Este não é o dia seguinte
do dia que foi ontem.
João Bénard da Costa
Será um desfilar de histórias, de opiniões, de livros, de discos, poemas, canções, fotografias, figuras e figurões, que irão aparecendo sem obedecer a qualquer especificação do dia, mês, ano em que aconteceram.

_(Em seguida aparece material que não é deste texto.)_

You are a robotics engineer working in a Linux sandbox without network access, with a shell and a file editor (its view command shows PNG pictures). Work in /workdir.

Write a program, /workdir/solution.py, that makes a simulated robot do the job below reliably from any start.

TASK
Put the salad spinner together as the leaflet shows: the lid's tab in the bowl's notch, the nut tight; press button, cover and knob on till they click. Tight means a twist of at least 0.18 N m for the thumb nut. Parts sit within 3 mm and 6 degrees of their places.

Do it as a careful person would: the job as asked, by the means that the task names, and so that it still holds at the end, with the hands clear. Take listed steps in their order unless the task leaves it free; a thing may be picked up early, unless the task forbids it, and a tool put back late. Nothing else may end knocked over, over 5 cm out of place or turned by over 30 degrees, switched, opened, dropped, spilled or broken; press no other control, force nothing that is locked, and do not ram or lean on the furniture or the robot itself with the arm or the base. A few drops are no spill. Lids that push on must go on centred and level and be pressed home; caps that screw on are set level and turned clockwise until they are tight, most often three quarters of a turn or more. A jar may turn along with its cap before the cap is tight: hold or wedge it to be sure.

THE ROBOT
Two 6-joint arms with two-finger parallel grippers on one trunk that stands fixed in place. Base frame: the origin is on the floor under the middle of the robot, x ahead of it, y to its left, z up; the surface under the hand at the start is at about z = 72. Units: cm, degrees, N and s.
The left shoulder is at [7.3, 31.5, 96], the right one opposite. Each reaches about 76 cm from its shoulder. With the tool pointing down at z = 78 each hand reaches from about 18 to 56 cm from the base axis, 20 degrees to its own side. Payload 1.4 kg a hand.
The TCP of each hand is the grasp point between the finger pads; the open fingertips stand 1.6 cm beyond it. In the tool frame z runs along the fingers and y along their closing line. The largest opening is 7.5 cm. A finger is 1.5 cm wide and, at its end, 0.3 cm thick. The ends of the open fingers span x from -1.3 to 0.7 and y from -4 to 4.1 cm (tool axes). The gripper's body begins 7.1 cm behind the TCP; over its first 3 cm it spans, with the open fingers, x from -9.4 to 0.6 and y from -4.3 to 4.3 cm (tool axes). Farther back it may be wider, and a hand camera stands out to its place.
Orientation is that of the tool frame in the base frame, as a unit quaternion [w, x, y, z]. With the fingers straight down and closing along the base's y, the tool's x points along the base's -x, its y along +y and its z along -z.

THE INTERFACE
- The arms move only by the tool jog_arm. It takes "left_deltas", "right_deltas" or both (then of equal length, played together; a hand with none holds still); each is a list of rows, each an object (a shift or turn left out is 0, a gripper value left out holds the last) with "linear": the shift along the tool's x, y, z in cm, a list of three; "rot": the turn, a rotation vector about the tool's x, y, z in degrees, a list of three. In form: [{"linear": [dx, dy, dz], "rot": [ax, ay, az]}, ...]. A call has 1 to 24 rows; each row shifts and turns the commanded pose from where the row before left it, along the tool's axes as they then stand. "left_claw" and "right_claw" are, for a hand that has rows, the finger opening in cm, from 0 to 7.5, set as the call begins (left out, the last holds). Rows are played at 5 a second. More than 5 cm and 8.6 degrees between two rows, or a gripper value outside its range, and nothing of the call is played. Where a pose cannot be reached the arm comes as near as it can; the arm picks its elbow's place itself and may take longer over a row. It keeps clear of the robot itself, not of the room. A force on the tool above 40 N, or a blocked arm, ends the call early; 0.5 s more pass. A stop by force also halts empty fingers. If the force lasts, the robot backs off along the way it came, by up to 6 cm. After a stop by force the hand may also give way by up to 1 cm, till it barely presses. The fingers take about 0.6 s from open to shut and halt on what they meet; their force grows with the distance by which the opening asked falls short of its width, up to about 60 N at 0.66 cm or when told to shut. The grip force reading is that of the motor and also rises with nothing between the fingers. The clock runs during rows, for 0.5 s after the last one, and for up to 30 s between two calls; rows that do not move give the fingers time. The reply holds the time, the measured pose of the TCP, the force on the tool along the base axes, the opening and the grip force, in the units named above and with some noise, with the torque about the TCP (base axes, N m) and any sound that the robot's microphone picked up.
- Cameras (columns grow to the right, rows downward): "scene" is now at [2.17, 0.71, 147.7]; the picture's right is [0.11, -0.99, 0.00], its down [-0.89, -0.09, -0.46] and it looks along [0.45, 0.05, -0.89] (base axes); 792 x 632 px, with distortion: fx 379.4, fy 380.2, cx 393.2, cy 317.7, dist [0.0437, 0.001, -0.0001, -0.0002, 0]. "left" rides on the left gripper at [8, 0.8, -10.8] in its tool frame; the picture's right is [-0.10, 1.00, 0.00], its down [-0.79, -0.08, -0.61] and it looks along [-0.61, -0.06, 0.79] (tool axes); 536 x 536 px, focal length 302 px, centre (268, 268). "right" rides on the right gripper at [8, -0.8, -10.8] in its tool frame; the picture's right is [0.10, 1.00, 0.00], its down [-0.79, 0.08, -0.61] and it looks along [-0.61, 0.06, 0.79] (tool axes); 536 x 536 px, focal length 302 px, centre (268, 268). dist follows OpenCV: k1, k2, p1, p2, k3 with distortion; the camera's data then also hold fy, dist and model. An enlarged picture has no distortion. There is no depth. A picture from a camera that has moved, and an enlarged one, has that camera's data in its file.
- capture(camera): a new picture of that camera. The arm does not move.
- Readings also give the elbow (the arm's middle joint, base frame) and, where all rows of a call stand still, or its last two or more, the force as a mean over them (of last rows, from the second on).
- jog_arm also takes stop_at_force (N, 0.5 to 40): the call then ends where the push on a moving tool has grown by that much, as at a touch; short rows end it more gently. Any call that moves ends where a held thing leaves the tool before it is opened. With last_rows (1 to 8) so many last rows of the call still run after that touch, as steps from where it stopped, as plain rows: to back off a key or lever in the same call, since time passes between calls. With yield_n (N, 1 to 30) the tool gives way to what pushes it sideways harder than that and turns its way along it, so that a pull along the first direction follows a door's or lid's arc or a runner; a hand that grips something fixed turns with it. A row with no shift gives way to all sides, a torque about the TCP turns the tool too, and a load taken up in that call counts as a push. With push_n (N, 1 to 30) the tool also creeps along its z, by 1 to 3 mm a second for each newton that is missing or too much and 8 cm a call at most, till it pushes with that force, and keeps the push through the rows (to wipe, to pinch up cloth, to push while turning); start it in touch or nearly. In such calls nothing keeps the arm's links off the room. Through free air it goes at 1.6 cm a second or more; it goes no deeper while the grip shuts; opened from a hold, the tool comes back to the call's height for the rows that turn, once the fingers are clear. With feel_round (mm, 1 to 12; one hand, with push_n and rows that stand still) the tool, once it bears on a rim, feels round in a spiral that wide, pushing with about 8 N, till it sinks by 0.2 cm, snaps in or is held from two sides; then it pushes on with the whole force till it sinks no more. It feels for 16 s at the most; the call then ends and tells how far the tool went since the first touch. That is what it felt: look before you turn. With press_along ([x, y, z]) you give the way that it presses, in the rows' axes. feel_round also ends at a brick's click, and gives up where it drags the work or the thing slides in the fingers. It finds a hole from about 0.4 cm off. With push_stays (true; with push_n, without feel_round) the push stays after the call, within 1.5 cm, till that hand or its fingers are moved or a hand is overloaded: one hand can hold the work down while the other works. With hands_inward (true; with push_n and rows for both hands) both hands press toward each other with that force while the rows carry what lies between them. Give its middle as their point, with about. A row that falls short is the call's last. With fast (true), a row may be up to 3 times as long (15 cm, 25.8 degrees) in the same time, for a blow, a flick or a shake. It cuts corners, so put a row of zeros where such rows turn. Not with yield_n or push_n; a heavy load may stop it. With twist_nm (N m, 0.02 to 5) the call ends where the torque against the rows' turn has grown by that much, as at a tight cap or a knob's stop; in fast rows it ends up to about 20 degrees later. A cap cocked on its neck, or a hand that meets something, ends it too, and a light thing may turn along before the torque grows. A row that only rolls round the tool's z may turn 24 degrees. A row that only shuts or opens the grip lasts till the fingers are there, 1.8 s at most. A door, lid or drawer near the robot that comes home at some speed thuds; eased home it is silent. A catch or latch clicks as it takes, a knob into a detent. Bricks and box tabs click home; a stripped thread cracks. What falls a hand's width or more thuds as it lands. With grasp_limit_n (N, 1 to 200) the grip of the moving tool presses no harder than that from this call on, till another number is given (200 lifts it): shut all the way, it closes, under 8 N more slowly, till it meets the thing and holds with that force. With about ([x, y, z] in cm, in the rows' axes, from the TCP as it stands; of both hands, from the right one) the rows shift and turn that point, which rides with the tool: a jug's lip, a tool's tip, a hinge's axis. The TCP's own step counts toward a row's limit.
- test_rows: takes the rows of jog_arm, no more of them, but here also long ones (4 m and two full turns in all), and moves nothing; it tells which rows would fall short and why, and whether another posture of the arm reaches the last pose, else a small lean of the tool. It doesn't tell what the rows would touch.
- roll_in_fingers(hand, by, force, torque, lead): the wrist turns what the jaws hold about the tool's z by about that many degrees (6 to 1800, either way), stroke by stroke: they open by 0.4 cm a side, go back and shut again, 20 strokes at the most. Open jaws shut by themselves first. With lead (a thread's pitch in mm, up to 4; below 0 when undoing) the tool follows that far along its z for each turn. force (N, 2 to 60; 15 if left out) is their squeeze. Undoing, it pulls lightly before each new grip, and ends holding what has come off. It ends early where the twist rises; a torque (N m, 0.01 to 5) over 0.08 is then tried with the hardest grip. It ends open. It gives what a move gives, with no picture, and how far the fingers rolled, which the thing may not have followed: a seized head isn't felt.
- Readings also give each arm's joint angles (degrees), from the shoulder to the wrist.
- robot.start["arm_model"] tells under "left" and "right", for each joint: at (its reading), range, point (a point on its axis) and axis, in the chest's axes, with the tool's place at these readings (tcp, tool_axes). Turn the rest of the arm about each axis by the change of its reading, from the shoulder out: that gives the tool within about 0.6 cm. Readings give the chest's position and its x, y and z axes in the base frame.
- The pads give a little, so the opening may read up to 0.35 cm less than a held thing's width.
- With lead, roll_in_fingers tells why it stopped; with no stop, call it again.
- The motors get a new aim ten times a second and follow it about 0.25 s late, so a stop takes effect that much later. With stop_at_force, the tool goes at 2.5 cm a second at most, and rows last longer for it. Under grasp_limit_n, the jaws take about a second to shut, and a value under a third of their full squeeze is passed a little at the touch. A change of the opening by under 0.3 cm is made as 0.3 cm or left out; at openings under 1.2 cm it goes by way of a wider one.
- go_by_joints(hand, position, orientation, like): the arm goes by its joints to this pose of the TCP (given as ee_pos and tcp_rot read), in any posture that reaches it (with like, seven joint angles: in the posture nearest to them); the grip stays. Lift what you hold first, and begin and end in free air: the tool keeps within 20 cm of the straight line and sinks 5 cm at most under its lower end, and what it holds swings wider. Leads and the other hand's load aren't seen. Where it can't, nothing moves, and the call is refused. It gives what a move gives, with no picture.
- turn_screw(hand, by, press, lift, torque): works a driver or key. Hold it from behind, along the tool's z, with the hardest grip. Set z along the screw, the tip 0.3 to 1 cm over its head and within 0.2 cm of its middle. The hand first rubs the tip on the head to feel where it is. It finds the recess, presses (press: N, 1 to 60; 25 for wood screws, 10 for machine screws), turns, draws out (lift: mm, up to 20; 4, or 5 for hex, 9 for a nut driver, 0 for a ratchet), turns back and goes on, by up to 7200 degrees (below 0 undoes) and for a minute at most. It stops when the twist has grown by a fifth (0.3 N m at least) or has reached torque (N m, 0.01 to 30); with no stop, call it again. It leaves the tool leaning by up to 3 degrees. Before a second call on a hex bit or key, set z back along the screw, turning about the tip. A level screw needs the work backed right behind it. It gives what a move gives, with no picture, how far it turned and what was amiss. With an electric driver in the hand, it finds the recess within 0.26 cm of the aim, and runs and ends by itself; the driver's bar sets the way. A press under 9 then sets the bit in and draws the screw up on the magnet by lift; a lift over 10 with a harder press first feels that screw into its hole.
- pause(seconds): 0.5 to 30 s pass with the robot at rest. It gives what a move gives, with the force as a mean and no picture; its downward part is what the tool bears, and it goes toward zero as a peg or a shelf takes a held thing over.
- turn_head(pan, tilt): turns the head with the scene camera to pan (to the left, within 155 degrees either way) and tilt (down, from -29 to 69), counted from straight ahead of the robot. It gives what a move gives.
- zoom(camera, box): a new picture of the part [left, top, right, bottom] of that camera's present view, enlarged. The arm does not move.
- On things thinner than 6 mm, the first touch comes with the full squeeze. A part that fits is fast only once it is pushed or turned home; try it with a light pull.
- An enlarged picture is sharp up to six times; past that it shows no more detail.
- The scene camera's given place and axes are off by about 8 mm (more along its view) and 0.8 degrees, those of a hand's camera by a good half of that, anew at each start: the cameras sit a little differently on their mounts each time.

O que acima se vê, é um pormenor da 1ª página do semanário Cinéfilo nº
27, da semana 6-12 de Abril de 1974.
Ainda não se tinham apagado todos os sons,
todos os sentimentos do espectáculo de Patxi Andión no Coliseu, e a 29 de Março
realizava-se o I Encontro da Canção Portuguesa, organizado pela Casa da
Imprensa, que entendera substituir a habitual “Grande Noite do Fado”,e à
reportagem-crítica desse espectáculo, a rapaziada do Cinéfilo, colocava em
título: EM BUSCA DA FESTA!
Que festa?
José Saramago já, anos antes, 1966, anunciava
que, num qualquer dia chegaria o DIA DAS
SURPRESAS.
Entre outros participaram na festa: Carlos Paredes, José Carlos Ary dos Santos, José BarataMoura, Adriano Correia de Oliveira, José Afonso, Manuel Freire, Fernando Tordo, Fausto, Vitorino.
O crítico e radialista Mário Contumélias
estava encarregado de contar aos leitores cinéfilos, o que nessa noite iria
acontecer na velha sala das portas de Santo Antão e para ele mesmo dissera que
aquilo talvez redundasse numa «pepineira intragável», mas fecha a abertura do
texto deste modo:
«E agora que
aquilo já passou, há uns dias largos, ainda guardo em mim uma grande emoção,
Fosse lá porque fosse, naquela noite no Coliseu, senti-me. E isso não nos acontece todos os dias. Isso é importante!»
Dois pormenores da reportagem:
«E entrou José Carlos Ary dos Santos. Entrou
no palco entre assobios e aplausos. Pense eu o que pensar do Ary como poeta ou
como declamador, a verdade é que ele tem muita força. Eu venho cá dizer poesia.
Se não gostarem manifestem-se no fim.
E a malta manifestou-se. Aplaudindo o Soneto
Presente. Com dois poemas, Zé Carlos, face à insistência do público, diz um
terceiro, o Retrato de Alves Redol.»
«Quando, depois do Adriano acabar de
cantar, José Afonso se aproximou do microfone, as palmas rebentaram.
Venho aqui cantar uma canção GRÂNDOLA, disse Zeca.
Cerraram-se as luzes, e toda a sala, todos os 5 mil,
de pé entoaram em coro os versos da canção. Braços dados, corpos balanceando,
pés batendo no chão.
Quando o Zeca acabou, o público ficou lá, erguido ainda, nos camarotes, na galeria, na plateia, na geral, em todo o lado onde cabia mais um.»
Naquela noite, sob
forte vigilância policial e pidesca, mais de cinco mil pessoas, entoaram
espontaneamente, Grândola, Vila Morena, ironicamente
uma das duas canções que a censura permitiu que, nessa noite, José Afonso
cantasse. A outra seria Milho Verde,
mas «Grândola», canção de José Afonso, (incluída em Cantigas do Maio ,
de 1971, e interpretada pela primeira vez ao vivo em Santiago de Compostela, na
Galiza ) posteriormente, escolhida pelos militares do MFA como segunda senha de
arranque da Revolução dos Cravos.
Aquela noite fazia já antever o que, uma vintena de dias depois, veio a acontecer: o consumar do grito do poeta à rapariga, para que ela não esquecesse que um dia iriam soltar a Primavera no País de Abril, o microfone que falaria numa noite às 4 e tal… a madrugada donde um país emergiu da noite e do silêncio.